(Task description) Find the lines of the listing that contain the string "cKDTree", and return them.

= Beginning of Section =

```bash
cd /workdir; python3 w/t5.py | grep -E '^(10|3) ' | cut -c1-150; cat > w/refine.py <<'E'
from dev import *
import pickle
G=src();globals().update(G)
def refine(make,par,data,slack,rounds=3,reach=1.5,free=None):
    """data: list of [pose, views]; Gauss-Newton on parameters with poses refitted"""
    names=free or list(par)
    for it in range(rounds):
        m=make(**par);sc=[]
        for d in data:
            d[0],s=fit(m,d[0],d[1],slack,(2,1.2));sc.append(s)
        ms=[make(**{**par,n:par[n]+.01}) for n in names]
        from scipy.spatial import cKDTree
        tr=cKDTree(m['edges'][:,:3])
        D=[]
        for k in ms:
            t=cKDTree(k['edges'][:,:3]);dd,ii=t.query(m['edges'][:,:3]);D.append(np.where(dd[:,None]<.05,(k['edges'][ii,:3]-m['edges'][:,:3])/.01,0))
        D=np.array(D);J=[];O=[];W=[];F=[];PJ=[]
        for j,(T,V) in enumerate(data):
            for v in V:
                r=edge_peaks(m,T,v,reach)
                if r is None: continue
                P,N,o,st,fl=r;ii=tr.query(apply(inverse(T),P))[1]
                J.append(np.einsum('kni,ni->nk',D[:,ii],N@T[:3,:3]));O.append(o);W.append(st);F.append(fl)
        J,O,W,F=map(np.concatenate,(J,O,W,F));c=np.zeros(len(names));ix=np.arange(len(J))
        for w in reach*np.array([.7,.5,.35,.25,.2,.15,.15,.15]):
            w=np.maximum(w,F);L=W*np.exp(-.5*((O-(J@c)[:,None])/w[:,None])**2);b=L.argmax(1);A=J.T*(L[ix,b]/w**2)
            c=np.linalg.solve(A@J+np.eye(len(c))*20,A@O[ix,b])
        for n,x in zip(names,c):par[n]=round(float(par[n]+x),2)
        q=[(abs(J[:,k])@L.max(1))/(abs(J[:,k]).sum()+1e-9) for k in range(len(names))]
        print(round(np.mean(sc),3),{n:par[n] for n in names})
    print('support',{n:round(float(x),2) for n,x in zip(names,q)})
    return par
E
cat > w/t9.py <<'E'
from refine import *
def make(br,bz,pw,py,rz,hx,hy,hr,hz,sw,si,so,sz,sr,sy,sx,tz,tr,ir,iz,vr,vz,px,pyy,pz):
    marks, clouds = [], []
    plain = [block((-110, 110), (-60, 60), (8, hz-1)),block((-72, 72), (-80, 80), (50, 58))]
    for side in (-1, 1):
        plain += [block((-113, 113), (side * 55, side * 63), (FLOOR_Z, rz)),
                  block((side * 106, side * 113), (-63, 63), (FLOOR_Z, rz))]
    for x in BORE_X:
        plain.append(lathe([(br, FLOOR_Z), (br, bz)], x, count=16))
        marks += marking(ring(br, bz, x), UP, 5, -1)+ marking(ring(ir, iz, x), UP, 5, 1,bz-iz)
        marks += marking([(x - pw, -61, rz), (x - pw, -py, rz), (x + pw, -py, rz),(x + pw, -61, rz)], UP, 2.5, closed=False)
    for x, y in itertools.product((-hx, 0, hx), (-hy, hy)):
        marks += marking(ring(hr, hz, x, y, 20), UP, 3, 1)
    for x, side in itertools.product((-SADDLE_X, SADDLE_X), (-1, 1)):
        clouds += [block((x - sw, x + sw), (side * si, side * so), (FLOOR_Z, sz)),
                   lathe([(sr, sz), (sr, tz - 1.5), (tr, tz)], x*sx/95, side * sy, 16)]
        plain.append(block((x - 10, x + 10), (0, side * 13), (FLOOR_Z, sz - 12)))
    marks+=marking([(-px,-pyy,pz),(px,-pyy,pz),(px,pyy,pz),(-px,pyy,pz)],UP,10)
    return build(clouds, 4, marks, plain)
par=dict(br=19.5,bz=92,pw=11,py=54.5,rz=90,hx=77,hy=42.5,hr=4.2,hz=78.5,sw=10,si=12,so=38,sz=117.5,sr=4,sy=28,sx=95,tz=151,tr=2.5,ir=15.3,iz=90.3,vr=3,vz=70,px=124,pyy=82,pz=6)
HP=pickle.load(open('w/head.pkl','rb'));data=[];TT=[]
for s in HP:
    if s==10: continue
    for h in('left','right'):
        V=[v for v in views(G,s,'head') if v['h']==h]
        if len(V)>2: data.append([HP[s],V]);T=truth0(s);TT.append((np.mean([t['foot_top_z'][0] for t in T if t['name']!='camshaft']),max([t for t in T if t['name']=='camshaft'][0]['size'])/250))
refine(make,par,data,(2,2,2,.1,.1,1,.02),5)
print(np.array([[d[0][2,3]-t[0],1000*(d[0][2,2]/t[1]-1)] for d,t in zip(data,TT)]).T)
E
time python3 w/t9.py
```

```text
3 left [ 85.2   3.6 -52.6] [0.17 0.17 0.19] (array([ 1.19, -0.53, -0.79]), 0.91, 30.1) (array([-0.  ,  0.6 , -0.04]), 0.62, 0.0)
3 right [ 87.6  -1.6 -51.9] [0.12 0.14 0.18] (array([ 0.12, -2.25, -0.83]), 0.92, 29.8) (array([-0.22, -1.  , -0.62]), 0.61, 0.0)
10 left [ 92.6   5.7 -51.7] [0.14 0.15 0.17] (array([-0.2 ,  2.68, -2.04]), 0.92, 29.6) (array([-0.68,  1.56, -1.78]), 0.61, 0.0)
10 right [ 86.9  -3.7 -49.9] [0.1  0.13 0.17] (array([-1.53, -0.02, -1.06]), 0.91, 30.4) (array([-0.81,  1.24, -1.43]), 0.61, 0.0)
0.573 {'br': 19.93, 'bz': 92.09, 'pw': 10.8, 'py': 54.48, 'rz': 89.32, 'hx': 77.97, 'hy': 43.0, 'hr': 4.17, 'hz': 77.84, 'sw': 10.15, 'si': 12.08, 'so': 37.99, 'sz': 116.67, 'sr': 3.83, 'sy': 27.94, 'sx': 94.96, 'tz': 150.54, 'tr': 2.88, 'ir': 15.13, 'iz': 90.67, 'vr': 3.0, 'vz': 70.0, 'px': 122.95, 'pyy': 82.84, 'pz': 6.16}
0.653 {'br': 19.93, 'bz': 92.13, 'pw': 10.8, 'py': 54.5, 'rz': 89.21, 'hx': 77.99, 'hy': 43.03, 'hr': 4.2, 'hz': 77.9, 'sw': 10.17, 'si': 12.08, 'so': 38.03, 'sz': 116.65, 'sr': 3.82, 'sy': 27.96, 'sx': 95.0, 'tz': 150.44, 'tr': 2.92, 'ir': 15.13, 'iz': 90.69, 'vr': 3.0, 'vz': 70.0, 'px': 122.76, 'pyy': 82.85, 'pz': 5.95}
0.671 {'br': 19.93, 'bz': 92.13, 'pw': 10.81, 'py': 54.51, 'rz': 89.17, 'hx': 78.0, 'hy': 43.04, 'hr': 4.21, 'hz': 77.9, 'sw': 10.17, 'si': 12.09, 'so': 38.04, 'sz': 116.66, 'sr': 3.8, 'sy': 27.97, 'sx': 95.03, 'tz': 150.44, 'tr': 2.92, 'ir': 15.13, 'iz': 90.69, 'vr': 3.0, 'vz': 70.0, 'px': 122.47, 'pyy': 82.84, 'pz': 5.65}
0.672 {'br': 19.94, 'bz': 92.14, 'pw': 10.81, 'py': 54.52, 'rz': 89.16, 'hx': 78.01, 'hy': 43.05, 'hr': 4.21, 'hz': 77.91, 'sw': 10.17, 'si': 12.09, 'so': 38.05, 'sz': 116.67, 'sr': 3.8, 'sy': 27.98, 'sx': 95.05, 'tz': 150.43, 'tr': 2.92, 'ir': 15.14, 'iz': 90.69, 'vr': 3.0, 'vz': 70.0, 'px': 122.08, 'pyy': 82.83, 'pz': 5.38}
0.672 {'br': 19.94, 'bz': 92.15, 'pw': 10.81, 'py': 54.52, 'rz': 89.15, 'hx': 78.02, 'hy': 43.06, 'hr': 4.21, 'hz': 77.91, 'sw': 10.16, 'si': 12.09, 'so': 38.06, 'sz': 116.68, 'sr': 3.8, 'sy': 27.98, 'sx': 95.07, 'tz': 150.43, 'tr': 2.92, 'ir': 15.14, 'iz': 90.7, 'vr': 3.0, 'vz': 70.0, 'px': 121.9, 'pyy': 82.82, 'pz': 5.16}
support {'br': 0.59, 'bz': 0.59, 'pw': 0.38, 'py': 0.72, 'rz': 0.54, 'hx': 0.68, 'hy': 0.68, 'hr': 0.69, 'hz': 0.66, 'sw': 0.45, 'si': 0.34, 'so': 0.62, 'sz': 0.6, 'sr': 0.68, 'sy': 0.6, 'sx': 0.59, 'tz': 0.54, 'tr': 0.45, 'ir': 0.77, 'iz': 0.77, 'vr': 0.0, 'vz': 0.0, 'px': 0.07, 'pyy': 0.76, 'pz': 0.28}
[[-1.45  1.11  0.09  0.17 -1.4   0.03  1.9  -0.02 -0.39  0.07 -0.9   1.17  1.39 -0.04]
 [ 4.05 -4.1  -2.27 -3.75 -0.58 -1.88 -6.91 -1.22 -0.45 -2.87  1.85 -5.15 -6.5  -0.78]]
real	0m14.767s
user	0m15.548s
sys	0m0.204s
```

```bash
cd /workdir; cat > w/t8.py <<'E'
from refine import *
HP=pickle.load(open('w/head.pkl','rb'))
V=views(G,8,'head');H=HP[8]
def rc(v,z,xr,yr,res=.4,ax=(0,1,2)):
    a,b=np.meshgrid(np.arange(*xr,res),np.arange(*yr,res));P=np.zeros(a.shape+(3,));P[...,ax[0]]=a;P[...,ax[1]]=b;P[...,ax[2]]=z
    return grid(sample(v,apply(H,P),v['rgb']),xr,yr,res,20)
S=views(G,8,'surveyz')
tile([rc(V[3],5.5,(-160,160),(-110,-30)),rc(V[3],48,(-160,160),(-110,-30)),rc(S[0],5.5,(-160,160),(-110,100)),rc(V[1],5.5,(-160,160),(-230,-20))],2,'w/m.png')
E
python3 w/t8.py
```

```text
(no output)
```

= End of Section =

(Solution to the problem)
        from scipy.spatial import cKDTree
        tr=cKDTree(m['edges'][:,:3])
            t=cKDTree(k['edges'][:,:3]);dd,ii=t.query(m['edges'][:,:3]);D.append(np.where(dd[:,None]<.05,(k['edges'][ii,:3]-m['edges'][:,:3])/.01,0))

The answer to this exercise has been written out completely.